Design: Secondary analysis of the Vitamins in Pre-Eclampsia Trial.
Setting: 25 UK hospitals in ten geographical areas.
Population: 946 women with pre-existing risk factors for pre-eclampsia.
Methods: Women with pre-eclampsia and proteinuria 300-499 mg/24 h (PE300, referent group, n=60) or proteinuria ≥500 mg/24 h (PE500, n=161) were compared with two groups of non-proteinuric women with chronic hypertension (CHT, n=615) or gestational hypertension (GH, n=110).
Main outcome measures: MATERNAL: progression to severe hypertension. Perinatal: small for gestational age (SGA) <5(th) centile, gestation at delivery.

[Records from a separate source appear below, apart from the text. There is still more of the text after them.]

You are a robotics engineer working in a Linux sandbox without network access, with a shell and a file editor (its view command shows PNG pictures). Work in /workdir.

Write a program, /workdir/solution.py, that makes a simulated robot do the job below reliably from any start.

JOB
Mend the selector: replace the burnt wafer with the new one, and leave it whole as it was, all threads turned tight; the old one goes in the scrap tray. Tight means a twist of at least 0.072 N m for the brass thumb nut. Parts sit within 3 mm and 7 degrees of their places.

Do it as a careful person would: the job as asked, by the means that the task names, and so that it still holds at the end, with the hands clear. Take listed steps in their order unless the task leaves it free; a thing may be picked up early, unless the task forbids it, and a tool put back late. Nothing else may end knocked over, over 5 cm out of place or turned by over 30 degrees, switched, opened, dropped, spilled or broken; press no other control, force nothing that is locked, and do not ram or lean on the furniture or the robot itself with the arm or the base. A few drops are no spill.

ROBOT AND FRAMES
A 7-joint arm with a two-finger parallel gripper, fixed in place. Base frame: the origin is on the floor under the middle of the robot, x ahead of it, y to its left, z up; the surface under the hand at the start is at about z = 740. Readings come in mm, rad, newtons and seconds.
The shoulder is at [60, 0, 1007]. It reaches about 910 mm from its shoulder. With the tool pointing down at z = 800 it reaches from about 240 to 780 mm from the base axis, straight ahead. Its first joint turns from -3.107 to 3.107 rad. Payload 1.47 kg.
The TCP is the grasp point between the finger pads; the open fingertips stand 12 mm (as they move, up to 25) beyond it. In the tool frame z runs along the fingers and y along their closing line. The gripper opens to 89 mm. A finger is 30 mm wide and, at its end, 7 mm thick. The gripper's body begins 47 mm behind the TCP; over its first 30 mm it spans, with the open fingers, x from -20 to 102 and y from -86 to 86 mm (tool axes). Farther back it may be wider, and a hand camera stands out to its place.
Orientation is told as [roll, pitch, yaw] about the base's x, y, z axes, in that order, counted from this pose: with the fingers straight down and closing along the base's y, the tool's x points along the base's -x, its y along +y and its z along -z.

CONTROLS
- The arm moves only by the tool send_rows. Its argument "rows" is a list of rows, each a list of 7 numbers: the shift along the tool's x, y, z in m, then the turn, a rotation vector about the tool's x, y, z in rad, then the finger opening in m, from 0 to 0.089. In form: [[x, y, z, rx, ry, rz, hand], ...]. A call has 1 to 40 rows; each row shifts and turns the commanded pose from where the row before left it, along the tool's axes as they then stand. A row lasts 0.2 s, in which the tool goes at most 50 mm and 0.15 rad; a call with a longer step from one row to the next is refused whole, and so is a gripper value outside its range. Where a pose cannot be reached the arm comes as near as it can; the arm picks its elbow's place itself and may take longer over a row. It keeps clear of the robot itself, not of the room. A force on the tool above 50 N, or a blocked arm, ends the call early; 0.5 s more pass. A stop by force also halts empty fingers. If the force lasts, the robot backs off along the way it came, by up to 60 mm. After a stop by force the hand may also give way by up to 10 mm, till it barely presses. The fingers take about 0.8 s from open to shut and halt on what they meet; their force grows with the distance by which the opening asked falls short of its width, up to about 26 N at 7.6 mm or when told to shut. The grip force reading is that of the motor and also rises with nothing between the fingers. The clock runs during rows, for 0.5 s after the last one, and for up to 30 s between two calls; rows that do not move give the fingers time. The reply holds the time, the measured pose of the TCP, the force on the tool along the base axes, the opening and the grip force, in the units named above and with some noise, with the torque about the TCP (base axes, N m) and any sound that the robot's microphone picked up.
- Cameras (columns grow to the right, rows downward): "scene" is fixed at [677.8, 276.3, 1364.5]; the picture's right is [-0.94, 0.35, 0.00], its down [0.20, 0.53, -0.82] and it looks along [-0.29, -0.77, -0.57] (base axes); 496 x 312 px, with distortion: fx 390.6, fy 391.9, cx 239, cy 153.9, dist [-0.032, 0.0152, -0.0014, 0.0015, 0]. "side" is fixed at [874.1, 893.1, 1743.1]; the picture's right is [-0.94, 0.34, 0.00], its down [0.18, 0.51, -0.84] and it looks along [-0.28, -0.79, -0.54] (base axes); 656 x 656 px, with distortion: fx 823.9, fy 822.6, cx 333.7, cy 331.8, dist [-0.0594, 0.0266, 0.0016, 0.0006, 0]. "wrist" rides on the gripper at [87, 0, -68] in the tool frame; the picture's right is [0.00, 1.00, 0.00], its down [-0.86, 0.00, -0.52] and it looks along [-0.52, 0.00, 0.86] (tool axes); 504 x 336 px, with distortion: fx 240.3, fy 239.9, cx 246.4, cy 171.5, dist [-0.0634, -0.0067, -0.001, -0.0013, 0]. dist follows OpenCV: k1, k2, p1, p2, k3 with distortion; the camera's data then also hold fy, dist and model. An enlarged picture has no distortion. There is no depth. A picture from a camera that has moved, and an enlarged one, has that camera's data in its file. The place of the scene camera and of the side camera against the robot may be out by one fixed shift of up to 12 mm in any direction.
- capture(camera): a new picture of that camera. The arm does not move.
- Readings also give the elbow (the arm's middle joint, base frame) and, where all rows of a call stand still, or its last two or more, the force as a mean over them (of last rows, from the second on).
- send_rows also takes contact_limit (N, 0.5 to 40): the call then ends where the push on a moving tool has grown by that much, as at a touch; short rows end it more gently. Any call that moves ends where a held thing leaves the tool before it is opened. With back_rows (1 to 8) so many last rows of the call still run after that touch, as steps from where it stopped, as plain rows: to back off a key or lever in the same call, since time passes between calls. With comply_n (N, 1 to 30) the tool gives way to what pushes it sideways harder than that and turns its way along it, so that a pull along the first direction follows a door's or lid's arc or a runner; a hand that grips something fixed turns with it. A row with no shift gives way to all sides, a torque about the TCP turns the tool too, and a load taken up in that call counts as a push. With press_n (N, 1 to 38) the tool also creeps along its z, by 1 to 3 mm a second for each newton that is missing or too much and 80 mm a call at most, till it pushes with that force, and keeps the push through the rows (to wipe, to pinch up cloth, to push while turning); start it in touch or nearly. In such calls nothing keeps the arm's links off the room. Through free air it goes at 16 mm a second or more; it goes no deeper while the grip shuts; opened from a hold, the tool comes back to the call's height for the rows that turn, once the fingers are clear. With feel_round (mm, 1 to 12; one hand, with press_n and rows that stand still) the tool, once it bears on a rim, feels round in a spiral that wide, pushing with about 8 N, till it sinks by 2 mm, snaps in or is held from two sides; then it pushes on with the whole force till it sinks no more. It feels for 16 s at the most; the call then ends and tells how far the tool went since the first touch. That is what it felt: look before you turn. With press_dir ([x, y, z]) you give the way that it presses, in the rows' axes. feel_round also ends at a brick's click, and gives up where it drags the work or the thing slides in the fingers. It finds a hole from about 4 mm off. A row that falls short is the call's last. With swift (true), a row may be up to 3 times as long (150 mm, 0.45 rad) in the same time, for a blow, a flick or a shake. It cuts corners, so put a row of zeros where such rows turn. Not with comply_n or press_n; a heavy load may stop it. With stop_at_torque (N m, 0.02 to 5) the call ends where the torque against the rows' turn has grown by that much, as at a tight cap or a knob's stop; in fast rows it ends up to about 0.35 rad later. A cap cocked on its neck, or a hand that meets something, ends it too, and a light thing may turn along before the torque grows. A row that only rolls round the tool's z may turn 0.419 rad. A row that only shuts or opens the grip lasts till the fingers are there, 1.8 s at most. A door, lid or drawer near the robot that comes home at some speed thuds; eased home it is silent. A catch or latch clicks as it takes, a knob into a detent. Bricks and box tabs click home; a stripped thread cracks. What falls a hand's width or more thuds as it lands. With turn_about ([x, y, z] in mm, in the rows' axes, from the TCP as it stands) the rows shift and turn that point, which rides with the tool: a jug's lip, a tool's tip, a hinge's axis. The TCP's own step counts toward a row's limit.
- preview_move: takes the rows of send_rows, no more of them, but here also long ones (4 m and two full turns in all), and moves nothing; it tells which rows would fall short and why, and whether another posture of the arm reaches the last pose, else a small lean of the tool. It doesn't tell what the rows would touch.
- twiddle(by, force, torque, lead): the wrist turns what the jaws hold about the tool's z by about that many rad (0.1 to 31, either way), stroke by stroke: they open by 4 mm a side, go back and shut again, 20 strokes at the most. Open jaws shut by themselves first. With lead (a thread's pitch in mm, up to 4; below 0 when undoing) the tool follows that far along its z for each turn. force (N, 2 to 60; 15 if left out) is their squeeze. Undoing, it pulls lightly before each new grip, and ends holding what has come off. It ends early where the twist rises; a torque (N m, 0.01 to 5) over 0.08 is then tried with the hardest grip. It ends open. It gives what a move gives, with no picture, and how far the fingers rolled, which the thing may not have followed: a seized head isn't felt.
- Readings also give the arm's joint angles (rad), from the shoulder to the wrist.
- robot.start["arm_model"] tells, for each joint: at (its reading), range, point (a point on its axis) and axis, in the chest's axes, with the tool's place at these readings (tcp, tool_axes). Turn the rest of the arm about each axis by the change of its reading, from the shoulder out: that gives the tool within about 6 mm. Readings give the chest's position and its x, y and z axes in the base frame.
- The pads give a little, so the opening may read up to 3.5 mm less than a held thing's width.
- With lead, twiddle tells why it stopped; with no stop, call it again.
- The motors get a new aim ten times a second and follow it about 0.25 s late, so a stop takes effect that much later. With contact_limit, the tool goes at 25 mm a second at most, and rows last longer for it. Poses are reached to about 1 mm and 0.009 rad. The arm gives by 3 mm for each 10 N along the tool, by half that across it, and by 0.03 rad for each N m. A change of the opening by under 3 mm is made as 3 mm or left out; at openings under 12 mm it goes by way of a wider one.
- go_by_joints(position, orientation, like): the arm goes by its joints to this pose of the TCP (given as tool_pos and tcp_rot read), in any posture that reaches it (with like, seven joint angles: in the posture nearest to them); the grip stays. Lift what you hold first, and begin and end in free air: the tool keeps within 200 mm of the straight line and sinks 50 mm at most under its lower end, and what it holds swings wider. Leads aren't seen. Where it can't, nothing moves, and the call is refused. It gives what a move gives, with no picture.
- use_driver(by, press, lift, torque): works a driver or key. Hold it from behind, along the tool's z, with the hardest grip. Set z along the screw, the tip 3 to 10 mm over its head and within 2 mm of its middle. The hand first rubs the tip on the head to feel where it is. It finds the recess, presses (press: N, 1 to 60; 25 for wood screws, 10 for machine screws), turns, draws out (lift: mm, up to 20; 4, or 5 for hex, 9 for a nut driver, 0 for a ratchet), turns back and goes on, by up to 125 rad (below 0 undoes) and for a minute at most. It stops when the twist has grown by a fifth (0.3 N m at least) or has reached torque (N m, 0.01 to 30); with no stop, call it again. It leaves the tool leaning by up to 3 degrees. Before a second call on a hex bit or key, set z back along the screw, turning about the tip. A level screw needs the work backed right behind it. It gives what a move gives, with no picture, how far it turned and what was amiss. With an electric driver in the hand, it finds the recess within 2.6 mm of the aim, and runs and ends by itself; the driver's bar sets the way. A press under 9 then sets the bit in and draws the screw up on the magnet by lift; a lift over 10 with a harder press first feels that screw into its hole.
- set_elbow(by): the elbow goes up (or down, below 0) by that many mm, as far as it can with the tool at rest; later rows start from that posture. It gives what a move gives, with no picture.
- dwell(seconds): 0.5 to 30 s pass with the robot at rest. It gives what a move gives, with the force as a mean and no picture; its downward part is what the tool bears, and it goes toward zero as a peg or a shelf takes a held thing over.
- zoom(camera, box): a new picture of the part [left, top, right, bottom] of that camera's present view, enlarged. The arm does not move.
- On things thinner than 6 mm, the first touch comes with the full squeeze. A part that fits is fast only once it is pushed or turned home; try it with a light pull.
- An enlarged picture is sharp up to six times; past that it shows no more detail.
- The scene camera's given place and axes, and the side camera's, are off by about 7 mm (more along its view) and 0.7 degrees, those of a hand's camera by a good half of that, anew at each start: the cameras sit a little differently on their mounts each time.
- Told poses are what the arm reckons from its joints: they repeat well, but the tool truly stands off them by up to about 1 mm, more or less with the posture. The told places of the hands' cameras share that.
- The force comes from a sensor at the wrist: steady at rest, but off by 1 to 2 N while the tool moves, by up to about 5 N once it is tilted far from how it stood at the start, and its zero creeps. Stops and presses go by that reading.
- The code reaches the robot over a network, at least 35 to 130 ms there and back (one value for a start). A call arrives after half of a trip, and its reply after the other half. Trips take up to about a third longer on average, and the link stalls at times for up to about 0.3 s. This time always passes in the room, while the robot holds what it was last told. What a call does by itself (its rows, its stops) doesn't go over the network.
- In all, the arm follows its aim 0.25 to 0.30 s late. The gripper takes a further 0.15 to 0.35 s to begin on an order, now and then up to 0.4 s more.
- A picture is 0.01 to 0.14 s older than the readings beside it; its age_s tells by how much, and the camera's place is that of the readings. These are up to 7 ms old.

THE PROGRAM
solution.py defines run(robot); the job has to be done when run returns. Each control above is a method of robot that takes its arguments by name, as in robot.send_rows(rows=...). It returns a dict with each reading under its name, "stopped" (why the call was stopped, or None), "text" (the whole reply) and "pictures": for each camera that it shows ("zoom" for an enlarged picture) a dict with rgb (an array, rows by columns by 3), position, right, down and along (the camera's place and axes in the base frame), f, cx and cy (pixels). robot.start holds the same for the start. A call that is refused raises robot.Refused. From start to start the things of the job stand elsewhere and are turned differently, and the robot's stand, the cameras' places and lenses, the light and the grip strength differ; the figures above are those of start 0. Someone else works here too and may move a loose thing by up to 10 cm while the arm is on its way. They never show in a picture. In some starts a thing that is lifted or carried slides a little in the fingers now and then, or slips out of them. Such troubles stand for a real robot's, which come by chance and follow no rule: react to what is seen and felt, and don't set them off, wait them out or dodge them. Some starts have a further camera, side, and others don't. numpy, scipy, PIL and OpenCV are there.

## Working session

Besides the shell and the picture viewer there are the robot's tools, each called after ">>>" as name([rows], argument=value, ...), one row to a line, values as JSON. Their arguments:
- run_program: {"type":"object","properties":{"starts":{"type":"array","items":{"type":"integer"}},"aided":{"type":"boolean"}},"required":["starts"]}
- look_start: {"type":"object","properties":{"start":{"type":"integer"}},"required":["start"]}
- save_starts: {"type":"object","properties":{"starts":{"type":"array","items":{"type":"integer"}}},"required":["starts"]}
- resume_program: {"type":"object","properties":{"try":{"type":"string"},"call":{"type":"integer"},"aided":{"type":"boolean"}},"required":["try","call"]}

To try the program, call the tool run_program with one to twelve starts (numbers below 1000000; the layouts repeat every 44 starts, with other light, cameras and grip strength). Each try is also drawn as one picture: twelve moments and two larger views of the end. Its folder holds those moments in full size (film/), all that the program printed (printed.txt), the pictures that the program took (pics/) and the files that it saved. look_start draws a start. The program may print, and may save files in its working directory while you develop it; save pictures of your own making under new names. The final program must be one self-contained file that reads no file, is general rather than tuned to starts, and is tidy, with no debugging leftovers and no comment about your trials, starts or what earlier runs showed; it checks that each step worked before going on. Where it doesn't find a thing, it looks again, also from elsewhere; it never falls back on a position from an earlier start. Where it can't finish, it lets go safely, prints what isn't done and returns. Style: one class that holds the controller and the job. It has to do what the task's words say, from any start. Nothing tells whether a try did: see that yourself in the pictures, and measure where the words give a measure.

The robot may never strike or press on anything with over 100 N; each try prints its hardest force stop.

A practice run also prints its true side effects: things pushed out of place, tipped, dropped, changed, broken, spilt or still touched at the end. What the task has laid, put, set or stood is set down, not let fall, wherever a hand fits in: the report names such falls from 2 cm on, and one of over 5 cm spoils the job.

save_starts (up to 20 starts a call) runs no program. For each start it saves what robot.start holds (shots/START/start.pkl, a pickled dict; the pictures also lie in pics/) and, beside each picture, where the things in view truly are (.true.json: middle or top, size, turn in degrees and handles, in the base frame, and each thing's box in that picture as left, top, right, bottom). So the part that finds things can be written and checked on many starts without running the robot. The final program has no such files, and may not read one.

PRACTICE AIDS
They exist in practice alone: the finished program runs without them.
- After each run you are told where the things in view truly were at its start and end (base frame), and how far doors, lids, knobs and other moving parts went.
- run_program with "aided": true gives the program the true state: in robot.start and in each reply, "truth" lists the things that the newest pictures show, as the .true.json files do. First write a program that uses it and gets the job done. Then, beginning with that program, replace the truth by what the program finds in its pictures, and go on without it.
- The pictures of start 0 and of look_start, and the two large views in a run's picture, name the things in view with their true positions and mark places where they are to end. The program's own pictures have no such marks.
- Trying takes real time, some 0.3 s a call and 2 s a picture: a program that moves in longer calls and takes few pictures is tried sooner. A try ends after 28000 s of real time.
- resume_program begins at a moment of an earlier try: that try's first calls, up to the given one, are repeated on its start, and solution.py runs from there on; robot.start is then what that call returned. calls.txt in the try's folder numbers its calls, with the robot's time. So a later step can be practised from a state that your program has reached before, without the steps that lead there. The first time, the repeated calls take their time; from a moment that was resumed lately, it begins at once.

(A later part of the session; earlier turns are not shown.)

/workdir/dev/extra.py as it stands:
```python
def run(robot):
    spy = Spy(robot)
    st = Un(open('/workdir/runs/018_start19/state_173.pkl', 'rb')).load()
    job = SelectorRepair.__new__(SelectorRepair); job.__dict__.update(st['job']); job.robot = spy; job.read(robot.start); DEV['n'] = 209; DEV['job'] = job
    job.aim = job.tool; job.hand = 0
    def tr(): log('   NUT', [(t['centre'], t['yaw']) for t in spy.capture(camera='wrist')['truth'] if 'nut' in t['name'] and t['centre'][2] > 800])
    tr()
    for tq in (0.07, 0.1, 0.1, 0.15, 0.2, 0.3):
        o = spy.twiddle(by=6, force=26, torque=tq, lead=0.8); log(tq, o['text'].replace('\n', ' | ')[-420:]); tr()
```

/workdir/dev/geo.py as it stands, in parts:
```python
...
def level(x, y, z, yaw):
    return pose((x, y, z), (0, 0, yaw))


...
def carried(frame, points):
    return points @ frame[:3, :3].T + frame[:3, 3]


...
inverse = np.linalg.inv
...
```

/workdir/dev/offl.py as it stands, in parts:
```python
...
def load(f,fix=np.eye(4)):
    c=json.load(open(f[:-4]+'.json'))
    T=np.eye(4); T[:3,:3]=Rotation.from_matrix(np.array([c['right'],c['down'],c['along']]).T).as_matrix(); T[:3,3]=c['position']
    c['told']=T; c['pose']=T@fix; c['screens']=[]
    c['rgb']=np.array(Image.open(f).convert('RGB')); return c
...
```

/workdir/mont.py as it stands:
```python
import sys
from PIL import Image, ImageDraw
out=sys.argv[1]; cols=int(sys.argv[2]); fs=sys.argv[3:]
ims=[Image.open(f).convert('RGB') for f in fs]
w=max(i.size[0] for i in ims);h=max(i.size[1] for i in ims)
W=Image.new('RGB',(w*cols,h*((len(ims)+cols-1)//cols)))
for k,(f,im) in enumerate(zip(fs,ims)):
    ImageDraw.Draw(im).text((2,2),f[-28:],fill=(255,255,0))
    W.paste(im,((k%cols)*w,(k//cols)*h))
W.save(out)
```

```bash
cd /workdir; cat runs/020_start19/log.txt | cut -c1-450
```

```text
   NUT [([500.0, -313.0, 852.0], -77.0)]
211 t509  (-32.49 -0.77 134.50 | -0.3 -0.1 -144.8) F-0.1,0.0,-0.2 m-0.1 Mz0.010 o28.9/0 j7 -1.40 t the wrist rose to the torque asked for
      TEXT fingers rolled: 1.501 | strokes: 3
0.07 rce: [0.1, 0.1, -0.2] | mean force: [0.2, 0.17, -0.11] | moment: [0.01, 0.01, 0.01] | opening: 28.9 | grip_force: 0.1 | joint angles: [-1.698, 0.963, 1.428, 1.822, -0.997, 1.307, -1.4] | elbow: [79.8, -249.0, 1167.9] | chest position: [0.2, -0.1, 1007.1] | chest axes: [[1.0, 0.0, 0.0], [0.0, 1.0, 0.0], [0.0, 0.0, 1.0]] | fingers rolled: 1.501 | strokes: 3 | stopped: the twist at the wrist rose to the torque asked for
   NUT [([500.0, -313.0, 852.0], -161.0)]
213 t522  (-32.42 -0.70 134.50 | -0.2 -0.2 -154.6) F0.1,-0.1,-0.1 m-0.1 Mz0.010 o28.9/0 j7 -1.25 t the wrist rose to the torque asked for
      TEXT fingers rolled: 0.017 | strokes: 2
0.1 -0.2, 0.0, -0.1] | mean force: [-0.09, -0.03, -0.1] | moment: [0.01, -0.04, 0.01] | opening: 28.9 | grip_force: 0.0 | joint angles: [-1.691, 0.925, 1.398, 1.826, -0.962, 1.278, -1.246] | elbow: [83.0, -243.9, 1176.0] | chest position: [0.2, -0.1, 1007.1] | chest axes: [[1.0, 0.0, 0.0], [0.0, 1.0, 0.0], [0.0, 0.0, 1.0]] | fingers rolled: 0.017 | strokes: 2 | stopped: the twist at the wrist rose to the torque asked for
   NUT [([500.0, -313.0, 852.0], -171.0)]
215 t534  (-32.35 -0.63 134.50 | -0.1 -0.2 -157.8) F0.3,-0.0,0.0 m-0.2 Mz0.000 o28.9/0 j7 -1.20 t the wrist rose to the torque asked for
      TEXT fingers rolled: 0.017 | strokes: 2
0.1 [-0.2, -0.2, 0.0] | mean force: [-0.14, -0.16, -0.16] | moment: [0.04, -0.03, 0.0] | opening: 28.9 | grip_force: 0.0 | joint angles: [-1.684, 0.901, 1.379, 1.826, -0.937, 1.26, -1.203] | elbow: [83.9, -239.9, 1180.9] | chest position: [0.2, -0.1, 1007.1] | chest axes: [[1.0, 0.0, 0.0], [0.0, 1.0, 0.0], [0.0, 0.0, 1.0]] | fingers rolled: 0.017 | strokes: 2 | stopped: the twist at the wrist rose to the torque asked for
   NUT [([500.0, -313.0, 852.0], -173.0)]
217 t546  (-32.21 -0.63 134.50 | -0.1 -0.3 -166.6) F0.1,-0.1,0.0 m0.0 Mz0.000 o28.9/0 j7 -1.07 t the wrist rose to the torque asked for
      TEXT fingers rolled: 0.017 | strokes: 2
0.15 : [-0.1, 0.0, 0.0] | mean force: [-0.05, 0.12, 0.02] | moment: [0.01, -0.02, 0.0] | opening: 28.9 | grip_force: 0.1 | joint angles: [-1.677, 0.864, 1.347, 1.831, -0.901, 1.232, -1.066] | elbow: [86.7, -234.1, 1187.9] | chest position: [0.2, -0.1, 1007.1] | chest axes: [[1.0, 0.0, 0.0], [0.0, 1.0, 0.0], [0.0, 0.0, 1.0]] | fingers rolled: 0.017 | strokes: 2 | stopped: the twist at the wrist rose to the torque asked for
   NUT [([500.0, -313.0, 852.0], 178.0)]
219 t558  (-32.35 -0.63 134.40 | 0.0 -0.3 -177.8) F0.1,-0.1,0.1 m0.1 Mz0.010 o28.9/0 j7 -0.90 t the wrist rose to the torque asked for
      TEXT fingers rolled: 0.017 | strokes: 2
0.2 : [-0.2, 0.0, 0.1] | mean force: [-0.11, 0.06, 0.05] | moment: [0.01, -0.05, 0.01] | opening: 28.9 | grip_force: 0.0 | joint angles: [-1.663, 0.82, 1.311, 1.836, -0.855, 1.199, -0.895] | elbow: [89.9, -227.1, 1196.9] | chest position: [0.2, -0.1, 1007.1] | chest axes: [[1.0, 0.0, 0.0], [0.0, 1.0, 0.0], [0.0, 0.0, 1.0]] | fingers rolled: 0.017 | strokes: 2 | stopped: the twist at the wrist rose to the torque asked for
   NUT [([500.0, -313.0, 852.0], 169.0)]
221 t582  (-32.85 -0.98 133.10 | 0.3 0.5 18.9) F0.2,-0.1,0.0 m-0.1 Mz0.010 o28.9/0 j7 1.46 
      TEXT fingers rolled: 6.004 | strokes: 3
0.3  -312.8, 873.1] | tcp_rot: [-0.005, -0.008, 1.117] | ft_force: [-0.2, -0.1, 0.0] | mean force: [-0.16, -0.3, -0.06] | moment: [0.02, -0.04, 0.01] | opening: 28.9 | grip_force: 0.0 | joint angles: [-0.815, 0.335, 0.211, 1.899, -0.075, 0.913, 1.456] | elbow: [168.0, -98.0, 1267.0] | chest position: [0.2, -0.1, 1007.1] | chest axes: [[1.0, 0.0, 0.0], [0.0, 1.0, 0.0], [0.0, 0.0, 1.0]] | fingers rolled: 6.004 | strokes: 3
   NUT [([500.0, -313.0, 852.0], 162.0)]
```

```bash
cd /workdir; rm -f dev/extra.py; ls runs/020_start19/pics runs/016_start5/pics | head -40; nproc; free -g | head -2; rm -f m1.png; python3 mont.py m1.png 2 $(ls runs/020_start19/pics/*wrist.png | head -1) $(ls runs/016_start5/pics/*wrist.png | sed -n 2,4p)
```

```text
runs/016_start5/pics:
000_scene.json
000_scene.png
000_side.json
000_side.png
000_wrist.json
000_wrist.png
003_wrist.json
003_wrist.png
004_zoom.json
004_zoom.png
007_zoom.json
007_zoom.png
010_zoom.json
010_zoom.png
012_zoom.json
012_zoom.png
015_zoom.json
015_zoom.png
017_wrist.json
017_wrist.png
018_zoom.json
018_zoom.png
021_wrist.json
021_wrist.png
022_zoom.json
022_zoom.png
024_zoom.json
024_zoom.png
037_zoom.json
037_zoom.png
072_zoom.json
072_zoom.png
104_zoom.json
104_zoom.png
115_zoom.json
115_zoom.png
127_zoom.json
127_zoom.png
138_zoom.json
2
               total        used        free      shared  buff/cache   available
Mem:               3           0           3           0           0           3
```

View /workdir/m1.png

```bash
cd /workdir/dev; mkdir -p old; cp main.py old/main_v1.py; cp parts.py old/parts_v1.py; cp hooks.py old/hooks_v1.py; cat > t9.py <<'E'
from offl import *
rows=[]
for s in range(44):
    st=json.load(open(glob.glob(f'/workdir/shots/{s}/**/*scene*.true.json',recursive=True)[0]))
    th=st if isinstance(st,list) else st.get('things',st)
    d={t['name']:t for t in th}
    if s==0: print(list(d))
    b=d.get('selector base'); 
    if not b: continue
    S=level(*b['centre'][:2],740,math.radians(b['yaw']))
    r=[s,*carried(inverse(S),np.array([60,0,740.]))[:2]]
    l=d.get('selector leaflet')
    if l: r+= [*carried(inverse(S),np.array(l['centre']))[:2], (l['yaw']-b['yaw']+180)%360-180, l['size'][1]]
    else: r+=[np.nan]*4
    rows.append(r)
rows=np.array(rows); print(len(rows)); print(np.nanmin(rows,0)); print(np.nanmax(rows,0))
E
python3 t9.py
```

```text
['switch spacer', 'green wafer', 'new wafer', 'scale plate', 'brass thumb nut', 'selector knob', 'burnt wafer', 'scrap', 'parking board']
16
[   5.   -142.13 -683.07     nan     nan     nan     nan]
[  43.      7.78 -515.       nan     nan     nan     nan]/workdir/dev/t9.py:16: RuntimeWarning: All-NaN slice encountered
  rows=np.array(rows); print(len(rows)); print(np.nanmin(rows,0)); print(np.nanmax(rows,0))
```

Results: Severe hypertension occurred more frequently in PE500 (35%) and PE300 (27%) than CHT (5.9%; P≤0.01) and GH (10%; p≤0.001). Gestation at delivery was earlier in PE500 (33.2 w) than PE300 (37.3 w; P≤0.001), and later in CHT (38.3 w; P≤0.05) and GH (39.1 w; P≤0.001). SGA infants were more frequent in PE300 (32%) than in CHT (13.3%; P≤0.001) and GH (16.5%; P≤0.05). Women in PE500 were more likely to have a caesarean section than PE300 (78% vs. 48%; P≤0.001), and to receive magnesium sulphate (17% vs. 1.7%, P≤0.05).
Conclusion: Women with PE300 have complication rates above those of women managed as out-patients (GH and CHT), meriting closer surveillance and confirming 300 mg/d as an appropriate threshold for determining in-patient management. Adverse perinatal outcomes are higher still in women with PE500.